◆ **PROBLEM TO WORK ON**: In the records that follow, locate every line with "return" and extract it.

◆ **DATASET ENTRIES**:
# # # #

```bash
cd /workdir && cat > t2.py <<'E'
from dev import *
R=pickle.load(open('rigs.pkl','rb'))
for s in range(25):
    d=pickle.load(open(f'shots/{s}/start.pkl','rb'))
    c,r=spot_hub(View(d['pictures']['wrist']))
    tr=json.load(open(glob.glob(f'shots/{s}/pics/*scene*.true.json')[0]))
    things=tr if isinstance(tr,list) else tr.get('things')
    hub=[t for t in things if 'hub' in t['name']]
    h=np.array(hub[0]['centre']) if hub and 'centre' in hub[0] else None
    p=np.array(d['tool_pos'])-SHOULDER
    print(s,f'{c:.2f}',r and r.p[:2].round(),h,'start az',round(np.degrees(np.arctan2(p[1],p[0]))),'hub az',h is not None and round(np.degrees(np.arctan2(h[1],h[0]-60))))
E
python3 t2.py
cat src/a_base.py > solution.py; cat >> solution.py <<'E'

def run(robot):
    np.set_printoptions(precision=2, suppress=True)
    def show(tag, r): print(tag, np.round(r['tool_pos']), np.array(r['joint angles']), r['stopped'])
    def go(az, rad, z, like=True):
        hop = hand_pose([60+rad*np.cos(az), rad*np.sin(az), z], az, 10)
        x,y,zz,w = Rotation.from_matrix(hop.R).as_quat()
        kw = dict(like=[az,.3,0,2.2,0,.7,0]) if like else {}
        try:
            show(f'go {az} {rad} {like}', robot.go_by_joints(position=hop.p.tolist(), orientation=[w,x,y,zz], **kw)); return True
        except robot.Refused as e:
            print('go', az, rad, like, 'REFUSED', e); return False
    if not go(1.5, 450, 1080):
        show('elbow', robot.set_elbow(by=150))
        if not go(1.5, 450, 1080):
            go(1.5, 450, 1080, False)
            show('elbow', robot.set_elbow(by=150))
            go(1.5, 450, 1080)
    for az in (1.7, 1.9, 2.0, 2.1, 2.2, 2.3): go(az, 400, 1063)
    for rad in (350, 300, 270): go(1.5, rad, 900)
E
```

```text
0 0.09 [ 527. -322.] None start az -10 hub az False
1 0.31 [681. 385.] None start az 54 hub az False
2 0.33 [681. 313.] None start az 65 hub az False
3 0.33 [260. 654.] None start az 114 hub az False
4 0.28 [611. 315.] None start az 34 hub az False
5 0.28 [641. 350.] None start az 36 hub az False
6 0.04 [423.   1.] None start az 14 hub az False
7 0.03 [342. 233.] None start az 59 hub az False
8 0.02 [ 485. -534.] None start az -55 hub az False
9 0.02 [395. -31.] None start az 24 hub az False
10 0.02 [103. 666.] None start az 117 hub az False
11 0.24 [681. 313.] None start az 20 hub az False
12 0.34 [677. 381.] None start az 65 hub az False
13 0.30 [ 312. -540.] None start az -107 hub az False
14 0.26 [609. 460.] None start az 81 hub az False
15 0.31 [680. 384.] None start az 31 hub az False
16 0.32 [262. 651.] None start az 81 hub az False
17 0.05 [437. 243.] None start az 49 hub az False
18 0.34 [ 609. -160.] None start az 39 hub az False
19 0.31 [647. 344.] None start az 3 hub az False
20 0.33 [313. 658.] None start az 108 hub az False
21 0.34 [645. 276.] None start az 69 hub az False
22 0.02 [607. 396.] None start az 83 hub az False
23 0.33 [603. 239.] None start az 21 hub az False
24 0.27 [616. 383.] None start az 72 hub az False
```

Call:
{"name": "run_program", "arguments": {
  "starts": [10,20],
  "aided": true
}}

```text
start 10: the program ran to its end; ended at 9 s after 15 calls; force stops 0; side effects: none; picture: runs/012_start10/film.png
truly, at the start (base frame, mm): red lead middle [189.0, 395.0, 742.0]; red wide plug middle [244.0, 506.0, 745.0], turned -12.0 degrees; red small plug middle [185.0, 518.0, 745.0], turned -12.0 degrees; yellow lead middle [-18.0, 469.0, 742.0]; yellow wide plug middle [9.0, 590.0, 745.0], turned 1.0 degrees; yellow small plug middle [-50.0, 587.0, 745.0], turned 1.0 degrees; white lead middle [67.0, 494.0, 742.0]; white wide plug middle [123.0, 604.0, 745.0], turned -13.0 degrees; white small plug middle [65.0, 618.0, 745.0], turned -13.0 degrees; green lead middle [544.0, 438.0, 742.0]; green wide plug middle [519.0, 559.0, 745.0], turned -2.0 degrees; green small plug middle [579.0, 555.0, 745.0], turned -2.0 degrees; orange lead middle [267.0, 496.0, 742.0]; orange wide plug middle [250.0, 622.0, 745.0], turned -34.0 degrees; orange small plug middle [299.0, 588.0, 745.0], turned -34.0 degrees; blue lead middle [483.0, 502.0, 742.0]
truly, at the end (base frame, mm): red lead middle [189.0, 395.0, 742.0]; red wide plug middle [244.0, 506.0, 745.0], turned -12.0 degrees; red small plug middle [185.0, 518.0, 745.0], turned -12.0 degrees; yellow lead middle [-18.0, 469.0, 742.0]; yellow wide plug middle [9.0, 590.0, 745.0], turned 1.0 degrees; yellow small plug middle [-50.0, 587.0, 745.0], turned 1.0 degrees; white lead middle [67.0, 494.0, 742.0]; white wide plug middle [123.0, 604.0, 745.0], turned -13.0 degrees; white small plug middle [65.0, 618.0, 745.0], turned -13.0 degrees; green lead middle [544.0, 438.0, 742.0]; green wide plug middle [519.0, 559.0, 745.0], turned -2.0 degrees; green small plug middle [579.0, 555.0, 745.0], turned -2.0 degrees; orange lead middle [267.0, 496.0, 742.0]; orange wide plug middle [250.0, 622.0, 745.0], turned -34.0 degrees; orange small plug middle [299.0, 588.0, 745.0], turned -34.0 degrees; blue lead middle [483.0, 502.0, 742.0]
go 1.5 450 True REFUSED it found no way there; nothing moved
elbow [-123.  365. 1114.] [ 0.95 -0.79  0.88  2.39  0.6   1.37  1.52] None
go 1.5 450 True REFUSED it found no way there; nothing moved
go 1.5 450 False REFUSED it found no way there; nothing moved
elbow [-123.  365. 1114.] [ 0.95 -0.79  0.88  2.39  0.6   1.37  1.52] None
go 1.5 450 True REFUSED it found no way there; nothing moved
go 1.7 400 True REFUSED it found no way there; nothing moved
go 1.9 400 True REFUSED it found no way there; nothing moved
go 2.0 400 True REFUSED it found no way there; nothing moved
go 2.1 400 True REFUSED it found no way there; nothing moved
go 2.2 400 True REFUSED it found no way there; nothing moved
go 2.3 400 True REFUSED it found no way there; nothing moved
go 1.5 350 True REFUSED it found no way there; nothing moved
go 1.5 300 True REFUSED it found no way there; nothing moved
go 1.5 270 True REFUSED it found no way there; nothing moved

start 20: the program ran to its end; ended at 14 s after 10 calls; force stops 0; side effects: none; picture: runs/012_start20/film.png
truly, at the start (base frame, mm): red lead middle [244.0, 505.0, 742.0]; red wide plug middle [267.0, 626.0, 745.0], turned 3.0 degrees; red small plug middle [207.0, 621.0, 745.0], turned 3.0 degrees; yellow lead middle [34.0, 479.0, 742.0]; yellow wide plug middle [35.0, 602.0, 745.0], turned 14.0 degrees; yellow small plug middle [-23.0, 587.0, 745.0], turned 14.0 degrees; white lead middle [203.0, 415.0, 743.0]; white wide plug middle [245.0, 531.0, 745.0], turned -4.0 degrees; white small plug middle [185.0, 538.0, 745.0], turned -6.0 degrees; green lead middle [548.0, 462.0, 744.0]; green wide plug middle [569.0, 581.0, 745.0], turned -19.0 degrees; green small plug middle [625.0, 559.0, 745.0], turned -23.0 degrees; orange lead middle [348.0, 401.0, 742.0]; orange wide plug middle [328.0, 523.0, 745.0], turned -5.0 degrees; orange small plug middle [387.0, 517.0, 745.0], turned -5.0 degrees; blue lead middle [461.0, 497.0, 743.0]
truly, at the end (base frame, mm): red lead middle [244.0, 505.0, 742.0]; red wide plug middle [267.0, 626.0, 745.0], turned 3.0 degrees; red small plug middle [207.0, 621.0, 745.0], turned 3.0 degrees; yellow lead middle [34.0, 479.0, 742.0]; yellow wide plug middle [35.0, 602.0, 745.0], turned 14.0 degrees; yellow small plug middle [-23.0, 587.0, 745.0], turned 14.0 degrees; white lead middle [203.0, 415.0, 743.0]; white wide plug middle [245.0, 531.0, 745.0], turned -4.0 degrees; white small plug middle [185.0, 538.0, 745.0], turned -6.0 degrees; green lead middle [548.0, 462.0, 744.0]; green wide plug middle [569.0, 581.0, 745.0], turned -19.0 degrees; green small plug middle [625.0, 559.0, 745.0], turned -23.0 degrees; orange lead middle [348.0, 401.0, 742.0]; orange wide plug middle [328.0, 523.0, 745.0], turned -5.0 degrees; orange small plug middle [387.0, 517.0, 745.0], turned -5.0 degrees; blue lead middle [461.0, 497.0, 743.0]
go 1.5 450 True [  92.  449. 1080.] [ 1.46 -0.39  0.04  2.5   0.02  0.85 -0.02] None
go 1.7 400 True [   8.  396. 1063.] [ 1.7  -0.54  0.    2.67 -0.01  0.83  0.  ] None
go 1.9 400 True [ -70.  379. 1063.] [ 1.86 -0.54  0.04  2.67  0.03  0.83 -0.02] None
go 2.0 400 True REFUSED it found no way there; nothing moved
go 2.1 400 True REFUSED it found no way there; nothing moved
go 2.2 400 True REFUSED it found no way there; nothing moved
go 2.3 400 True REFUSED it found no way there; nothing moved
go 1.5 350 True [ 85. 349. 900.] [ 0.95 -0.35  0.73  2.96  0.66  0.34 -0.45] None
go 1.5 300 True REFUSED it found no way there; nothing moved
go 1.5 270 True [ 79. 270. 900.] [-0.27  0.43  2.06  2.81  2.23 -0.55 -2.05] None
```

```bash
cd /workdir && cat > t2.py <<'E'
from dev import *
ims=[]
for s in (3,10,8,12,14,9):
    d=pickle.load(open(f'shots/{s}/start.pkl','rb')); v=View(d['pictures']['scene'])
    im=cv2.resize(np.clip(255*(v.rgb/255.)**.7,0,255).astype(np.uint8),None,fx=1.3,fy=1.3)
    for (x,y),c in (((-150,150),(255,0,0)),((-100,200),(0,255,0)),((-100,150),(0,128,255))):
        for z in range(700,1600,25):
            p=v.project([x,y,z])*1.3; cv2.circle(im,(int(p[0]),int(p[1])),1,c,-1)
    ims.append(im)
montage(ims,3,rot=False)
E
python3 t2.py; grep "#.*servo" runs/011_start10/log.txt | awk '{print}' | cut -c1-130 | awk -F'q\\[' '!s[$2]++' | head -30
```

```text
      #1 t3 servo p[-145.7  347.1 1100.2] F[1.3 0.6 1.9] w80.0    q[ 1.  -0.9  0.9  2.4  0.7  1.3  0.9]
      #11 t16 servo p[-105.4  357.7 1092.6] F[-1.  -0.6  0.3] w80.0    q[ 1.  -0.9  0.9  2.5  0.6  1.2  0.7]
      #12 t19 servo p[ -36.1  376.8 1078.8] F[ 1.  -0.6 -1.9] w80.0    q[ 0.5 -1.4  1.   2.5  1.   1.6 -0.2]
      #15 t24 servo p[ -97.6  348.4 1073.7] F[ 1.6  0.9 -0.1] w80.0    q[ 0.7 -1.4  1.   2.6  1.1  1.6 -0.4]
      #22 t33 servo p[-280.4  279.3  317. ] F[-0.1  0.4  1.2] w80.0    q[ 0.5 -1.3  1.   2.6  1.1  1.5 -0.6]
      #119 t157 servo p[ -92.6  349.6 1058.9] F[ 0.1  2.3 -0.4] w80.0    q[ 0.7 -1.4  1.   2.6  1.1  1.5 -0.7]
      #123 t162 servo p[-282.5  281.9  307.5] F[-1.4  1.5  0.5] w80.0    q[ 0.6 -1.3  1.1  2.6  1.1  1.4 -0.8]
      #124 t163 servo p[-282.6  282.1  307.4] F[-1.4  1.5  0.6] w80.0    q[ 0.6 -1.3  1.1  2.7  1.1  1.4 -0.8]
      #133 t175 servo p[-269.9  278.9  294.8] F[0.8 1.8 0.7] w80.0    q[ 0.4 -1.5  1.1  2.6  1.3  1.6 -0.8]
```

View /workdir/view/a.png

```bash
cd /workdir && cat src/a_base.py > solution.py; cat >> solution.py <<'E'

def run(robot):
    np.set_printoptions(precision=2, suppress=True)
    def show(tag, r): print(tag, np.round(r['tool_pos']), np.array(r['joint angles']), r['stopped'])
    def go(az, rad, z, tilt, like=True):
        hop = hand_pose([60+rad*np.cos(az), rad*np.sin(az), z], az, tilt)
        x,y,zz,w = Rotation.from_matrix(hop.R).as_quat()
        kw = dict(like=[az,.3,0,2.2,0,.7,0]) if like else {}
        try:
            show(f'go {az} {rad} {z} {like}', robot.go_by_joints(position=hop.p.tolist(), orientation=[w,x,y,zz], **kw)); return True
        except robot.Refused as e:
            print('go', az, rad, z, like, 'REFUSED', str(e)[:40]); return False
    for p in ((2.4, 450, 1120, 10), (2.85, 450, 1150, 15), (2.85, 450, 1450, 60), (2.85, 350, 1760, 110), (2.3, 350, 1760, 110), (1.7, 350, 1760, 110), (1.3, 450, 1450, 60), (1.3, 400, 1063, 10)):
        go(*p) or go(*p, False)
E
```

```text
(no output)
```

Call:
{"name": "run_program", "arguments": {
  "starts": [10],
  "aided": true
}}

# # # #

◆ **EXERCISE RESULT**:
            show(f'go {az} {rad} {like}', robot.go_by_joints(position=hop.p.tolist(), orientation=[w,x,y,zz], **kw)); return True
            print('go', az, rad, like, 'REFUSED', e); return False
            show(f'go {az} {rad} {z} {like}', robot.go_by_joints(position=hop.p.tolist(), orientation=[w,x,y,zz], **kw)); return True
            print('go', az, rad, z, like, 'REFUSED', str(e)[:40]); return False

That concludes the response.